And when Sacred Heart beat Piedmont Hills to end the streak, Holmgren broke down right there on the field. To this day, after college coaching stops at San Francisco State and Brigham Young, after coaching for NFL teams in San Francisco and Green Bay and Seattle, after hundreds of games, he says only the Super Bowl win in Green Bay meant more.
"I cannot explain the emotion of that game," Holmgren says. "The parents, the kids, everyone was crying. It was unbelievable."
The win was all the affirmation Holmgren needed. He had stuck with it, and finally an opportunity popped up. Oak Grove High School in San Jose needed an offensive coordinator.
Chapter 3: Learning how to win
Oak Grove coach Phil Stearns heard from a friend about a young coach "wasting away in a football graveyard." So he set up Holmgren with a job teaching physical education, coaching football and track as an assistant.
Stearns sent Holmgren to meet the principal. Holmgren came back steamed. The principal wanted him to teach U.S. history.
"He ended up becoming one of the best teachers in the school," says Marty Mornhinweg, then Oak Grove's star quarterback, now assistant head coach with the Philadelphia Eagles. "He had this unique ability to make his point, and to make it very quickly. That's why he was as good a history teacher as he was a football coach."

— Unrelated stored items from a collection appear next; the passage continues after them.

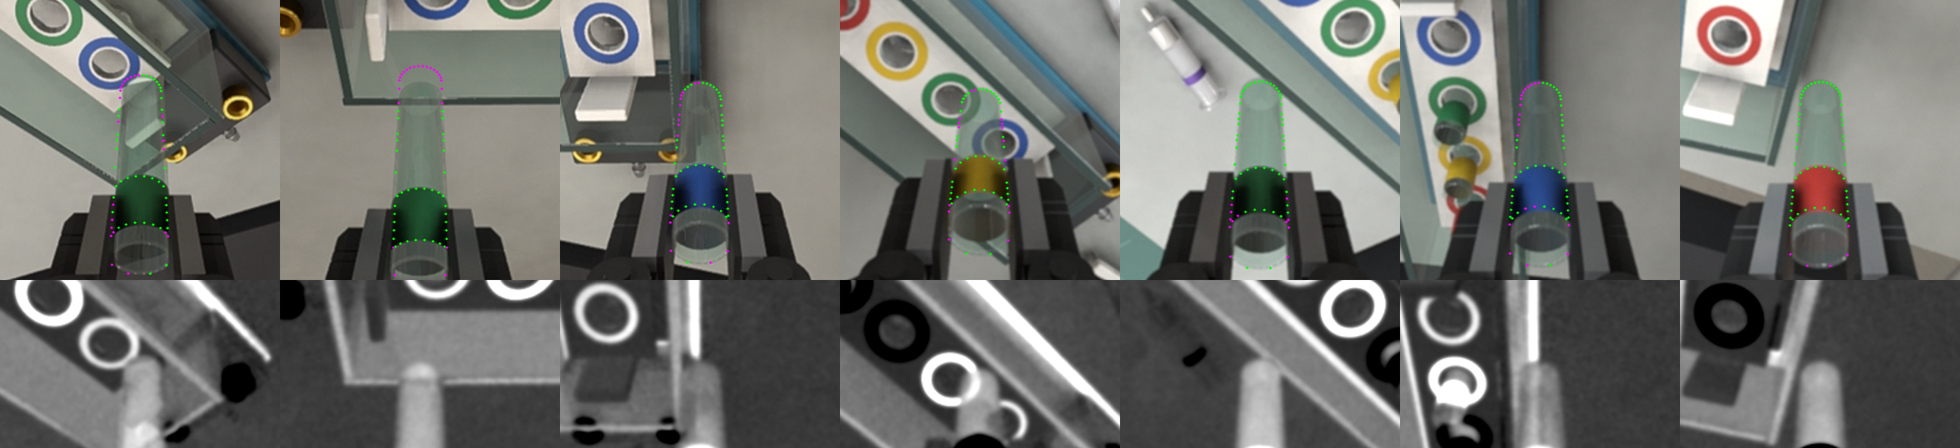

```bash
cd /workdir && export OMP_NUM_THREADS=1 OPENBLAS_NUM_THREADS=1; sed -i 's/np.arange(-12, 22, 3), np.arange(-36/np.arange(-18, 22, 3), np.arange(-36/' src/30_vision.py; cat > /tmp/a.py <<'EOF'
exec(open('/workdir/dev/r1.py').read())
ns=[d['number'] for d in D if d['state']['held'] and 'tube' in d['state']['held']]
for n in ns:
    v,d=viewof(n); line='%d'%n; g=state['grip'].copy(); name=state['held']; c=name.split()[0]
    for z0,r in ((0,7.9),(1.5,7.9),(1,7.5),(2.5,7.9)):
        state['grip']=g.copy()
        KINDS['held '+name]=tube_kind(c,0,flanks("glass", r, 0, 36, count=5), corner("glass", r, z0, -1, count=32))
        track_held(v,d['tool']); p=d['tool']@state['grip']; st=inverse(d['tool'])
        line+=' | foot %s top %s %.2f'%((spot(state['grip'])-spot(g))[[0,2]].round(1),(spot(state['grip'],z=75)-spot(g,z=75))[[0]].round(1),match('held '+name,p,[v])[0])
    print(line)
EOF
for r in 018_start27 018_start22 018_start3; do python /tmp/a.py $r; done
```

The two were synonymous by then. The football coach in Holmgren often came out in the classroom. World wars were football games, historical figures were football coaches and football players. The class should have been titled: U.S. history — and how it relates to football.
More important, Holmgren loved one aspect of football more than any other. Teaching. In Mornhinweg, he found the ideal pupil. In Oak Grove, he found the ideal classroom — a good team, on the football field.
He ran a stripped-down version of the offense he runs today. Oak Grove threw 25 times during the first half of most games — and it won so big, so often, that Mornhinweg often played only until halftime.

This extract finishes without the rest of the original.